Tuesday, February 16, 2016

A Tale of Two Shootings: In the Hospital, In the Park

We've discussed how Easy Rawlins, Black Betty, and much of their Los Angeles came to California as part of the 2nd Great Migration. (That's one of Jacob Lawrence's series The Great Migration, one of the high points of 20th century American art.)  This past Sunday's New York Times had a piece by the journalist and historian Isabel Wilkerson that compares the end of two Great Migration stories--the killing of 14-year-old Emmett Till in 1955 when his family sent him back to the South for a summer vacation, and the killing of 12-year-old Tamar Rice in 2014 in a Cleveland park across the street from his home.
Another reason the article is interesting is its narrative structure: it's a good example of non-fiction writing that uses characters to tell a story with a large historical arc, in under 1800 words (or about two blog posts).  Take a look at the skillful way the two family stories are told.   Another major issue gets us to the second story:  
As in the majority of the 21st-century cases of police shootings in the North, no one was prosecuted in the death of Tamir Rice. Late last December, a grand jury declined to indict the officer who killed him.
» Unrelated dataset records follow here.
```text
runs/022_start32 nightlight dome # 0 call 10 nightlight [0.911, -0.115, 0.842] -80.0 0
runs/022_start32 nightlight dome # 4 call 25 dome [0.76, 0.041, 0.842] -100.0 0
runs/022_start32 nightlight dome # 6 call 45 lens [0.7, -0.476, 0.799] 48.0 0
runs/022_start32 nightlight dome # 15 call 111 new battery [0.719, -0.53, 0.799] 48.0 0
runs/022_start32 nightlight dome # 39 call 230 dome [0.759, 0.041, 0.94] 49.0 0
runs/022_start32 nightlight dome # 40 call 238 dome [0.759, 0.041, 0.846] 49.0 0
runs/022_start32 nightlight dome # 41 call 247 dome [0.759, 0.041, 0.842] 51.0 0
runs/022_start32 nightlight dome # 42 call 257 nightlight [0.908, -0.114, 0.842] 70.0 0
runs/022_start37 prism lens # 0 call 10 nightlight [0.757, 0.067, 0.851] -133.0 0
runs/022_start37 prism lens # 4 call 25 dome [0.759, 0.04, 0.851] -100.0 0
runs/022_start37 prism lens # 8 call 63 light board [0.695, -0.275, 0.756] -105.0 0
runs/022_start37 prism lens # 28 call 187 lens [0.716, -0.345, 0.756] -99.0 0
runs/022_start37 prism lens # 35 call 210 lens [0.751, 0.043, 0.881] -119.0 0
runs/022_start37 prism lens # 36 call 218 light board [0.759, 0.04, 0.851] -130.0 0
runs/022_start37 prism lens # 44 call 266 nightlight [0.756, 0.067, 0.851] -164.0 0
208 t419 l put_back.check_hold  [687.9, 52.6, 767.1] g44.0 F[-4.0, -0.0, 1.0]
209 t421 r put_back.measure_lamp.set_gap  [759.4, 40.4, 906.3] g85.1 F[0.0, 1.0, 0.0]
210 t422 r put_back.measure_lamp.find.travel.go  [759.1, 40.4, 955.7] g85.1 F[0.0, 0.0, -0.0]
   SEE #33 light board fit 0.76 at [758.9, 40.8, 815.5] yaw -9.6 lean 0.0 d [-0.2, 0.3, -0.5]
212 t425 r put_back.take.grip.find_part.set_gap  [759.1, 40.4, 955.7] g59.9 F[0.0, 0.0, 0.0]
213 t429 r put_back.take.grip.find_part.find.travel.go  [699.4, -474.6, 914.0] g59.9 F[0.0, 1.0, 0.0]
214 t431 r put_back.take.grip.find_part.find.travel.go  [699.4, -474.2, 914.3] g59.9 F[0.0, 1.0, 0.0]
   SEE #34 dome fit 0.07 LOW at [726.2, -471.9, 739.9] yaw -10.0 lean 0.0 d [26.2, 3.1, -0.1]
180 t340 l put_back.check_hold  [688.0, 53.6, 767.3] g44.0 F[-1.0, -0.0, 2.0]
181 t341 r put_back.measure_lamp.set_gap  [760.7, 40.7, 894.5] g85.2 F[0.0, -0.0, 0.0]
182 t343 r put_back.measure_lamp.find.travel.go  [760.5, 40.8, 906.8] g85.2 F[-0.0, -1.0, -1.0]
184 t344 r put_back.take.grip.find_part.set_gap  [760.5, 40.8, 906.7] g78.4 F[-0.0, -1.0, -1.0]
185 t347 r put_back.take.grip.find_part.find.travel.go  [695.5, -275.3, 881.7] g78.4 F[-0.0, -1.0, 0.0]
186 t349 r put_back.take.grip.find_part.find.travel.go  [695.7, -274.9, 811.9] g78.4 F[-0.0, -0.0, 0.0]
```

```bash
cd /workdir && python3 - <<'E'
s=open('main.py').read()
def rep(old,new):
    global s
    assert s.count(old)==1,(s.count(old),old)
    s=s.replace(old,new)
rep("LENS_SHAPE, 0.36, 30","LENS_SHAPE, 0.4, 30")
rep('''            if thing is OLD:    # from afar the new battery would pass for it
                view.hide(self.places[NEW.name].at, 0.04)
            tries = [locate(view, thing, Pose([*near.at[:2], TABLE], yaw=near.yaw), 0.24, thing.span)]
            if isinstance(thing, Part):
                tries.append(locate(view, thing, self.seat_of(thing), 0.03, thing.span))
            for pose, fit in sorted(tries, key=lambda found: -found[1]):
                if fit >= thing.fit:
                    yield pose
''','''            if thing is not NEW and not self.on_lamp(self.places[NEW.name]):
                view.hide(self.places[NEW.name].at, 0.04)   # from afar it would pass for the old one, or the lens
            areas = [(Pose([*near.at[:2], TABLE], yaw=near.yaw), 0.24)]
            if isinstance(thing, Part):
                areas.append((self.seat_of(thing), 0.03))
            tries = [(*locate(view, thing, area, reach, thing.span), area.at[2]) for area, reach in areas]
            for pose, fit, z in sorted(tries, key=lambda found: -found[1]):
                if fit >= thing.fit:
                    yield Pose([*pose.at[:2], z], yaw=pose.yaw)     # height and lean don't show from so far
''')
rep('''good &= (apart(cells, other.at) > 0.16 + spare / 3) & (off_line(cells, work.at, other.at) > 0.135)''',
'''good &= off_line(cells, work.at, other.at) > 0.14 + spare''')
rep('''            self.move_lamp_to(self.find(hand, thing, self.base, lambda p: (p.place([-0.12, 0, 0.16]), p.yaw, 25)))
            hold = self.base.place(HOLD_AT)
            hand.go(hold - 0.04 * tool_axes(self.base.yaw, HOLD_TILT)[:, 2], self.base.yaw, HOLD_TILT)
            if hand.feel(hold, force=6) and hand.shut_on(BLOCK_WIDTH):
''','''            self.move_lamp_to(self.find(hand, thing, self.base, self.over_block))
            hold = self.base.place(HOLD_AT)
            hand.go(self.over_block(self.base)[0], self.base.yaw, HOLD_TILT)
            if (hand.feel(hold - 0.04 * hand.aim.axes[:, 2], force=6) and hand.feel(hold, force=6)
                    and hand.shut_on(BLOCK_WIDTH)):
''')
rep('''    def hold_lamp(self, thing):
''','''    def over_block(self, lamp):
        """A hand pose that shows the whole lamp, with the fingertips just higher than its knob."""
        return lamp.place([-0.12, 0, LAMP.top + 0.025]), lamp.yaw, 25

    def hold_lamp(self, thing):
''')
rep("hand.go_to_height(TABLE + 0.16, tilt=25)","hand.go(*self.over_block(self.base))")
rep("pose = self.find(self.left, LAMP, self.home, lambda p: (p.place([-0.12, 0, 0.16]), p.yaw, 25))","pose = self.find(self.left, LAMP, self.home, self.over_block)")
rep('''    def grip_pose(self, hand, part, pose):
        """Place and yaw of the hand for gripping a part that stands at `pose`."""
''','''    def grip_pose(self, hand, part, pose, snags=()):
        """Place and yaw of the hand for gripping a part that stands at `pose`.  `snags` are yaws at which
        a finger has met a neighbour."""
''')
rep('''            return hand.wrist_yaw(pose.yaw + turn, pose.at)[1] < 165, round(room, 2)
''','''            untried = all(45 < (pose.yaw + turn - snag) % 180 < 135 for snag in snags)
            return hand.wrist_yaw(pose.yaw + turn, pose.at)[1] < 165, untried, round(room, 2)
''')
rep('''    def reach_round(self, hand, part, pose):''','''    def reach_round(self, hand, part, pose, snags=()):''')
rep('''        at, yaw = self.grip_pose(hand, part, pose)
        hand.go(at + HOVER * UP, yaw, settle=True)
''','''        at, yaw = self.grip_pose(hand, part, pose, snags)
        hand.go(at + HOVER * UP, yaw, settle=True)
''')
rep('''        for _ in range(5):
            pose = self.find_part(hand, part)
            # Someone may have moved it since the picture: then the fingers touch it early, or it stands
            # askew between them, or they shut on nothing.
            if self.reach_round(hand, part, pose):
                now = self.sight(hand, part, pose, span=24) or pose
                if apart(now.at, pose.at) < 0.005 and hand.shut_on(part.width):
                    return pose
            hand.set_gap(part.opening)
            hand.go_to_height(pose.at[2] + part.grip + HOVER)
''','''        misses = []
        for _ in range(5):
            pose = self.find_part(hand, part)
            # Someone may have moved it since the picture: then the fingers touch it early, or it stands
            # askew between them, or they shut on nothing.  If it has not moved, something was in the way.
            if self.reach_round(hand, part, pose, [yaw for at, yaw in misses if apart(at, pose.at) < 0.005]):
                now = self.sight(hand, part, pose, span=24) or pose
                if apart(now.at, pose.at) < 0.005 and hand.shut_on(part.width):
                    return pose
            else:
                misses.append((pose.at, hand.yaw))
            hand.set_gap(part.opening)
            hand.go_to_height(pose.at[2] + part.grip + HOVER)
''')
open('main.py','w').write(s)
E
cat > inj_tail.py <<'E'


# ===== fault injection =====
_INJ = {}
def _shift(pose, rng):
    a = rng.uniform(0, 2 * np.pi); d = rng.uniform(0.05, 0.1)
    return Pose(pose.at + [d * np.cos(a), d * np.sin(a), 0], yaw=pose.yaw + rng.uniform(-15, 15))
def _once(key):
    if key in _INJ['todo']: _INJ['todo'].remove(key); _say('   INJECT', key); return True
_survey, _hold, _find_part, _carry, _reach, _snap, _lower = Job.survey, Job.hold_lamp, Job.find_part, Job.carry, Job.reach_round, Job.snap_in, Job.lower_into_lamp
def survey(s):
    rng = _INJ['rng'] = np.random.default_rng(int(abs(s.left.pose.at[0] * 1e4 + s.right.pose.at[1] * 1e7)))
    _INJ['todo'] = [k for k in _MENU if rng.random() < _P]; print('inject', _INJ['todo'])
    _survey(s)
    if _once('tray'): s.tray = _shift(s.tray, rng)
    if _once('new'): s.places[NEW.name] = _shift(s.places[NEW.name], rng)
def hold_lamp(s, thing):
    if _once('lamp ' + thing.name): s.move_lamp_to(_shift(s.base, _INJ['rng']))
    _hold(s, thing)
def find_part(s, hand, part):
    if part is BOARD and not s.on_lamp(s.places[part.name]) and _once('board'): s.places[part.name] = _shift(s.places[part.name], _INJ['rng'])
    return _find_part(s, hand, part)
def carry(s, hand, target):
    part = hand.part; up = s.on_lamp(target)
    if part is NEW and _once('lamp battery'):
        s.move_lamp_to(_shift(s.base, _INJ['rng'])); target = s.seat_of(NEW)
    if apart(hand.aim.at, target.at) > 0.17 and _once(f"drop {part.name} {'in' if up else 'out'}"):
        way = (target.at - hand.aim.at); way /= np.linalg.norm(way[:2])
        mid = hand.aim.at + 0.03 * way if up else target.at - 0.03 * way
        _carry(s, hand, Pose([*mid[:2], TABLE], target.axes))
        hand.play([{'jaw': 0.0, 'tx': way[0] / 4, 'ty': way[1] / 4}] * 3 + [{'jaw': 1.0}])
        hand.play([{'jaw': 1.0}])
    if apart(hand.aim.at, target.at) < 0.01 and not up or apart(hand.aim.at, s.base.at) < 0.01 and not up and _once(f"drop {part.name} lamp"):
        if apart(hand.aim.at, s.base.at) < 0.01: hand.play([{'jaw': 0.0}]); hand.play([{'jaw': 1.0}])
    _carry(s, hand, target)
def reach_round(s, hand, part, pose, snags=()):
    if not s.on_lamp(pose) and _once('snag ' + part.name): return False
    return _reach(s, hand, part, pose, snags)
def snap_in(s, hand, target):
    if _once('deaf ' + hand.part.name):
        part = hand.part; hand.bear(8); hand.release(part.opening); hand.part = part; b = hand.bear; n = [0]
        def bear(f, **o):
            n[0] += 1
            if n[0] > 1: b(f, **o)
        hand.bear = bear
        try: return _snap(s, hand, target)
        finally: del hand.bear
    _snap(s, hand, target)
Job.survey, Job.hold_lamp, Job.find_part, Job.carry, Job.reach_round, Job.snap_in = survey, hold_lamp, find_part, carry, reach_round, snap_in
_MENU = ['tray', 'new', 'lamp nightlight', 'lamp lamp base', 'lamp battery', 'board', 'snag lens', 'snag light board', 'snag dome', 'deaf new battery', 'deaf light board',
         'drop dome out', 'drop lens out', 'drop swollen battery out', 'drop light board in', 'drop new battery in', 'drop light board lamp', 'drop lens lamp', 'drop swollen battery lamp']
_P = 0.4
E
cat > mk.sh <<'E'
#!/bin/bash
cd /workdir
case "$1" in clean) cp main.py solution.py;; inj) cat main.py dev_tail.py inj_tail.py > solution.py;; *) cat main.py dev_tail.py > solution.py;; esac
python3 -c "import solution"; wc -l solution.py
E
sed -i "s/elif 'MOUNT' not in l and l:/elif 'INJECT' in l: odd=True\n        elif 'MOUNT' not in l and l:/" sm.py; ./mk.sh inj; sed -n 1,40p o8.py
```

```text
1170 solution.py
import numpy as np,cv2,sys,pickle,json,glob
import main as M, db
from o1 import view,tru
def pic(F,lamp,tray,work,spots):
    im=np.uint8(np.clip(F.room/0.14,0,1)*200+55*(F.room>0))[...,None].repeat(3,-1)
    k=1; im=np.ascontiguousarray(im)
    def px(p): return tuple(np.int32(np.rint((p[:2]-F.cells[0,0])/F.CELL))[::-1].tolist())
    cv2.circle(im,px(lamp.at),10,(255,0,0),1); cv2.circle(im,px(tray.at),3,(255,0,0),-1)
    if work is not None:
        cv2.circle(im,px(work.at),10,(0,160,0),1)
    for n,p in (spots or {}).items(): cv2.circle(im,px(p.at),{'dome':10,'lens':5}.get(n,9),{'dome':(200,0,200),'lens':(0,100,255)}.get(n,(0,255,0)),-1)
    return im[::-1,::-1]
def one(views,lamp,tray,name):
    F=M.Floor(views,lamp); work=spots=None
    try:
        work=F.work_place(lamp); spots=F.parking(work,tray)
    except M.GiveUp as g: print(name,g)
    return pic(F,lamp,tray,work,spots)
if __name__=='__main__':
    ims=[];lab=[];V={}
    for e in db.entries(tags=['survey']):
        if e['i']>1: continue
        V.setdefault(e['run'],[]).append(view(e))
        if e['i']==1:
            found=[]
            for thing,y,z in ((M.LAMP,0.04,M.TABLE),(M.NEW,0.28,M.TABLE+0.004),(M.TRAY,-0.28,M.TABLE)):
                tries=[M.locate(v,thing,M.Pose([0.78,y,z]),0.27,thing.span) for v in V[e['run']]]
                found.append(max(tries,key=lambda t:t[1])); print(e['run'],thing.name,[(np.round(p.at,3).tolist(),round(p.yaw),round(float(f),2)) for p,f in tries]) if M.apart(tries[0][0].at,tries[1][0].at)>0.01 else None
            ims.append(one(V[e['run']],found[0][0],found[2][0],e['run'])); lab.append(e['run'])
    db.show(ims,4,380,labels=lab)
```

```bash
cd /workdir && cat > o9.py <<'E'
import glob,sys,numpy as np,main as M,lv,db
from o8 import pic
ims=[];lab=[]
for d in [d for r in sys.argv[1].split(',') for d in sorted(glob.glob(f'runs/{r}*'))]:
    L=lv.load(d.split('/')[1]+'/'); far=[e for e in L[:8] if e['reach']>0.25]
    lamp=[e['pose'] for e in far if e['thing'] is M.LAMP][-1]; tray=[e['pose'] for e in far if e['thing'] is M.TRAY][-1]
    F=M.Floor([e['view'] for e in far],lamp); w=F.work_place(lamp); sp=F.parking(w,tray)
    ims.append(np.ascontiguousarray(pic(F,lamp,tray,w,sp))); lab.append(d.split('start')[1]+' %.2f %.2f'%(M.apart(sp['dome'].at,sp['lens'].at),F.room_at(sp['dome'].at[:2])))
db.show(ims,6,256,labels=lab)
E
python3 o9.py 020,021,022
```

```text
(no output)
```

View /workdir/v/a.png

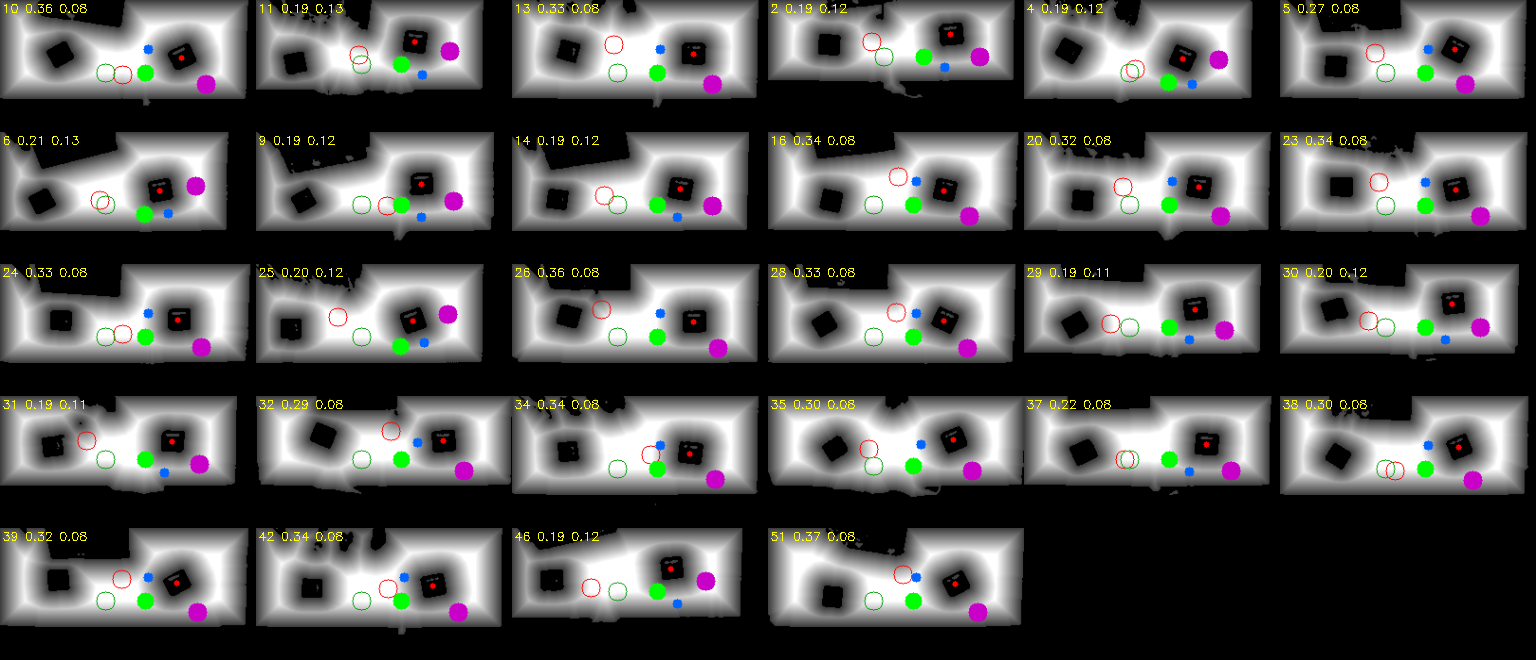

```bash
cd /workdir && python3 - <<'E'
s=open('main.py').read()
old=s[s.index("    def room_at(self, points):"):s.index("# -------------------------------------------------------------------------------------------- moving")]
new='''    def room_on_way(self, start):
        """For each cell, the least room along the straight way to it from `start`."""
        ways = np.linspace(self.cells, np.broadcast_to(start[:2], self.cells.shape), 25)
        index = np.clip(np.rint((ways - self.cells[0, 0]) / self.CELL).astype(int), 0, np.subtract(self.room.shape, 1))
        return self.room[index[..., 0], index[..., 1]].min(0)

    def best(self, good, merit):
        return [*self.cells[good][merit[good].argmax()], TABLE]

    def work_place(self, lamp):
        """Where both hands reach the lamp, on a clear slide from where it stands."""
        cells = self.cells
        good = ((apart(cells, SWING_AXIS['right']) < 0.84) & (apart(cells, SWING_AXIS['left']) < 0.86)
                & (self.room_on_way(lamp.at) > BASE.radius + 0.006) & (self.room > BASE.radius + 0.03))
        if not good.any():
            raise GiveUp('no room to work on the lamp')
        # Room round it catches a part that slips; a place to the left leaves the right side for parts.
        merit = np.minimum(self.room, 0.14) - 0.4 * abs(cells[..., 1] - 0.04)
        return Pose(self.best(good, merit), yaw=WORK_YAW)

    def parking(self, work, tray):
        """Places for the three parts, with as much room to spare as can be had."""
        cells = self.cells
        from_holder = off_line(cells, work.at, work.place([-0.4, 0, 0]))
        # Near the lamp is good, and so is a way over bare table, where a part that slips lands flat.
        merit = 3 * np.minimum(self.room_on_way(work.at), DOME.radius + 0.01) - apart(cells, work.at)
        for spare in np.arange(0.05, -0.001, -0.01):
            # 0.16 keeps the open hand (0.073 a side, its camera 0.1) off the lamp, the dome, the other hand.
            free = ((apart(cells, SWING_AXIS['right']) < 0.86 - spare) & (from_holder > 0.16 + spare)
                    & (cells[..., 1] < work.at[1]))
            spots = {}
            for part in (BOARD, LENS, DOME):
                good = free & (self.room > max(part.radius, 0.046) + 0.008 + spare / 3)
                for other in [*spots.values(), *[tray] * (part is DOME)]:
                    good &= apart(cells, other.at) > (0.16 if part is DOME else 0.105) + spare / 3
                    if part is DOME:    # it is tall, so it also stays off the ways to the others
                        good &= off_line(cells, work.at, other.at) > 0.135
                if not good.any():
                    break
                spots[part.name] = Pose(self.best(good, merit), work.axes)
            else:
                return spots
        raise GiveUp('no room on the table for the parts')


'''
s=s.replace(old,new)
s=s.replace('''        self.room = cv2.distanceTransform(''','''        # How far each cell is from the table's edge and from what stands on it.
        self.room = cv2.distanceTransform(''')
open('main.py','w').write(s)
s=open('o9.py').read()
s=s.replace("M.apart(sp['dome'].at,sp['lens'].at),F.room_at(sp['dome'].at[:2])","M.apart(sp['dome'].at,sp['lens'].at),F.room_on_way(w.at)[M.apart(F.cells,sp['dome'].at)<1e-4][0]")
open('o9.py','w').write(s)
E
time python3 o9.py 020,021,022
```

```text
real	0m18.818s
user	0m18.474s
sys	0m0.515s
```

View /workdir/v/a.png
Decades ago, in the Jim Crow South, Emmett Till’s killers were acquitted by an all-white jury, but at least they had gone to trial.
The Times also ran a major investigative story about why a Black college student in Houston sought help for a manic episode that was producing delusions and wound up with a bullet in his chest--administered in his hospital room.  He survived, and the story was produced in tandem with an episode of This American Life, "My Damn Mind," in which the victim, Alan Pean, tells much of the story himself.  Both are really good, and ponder issues we've raised about the underlying cultural forces that shape Black freedom and justice (and their absence) in the U.S., fifty years after the formal end of Jim Crow.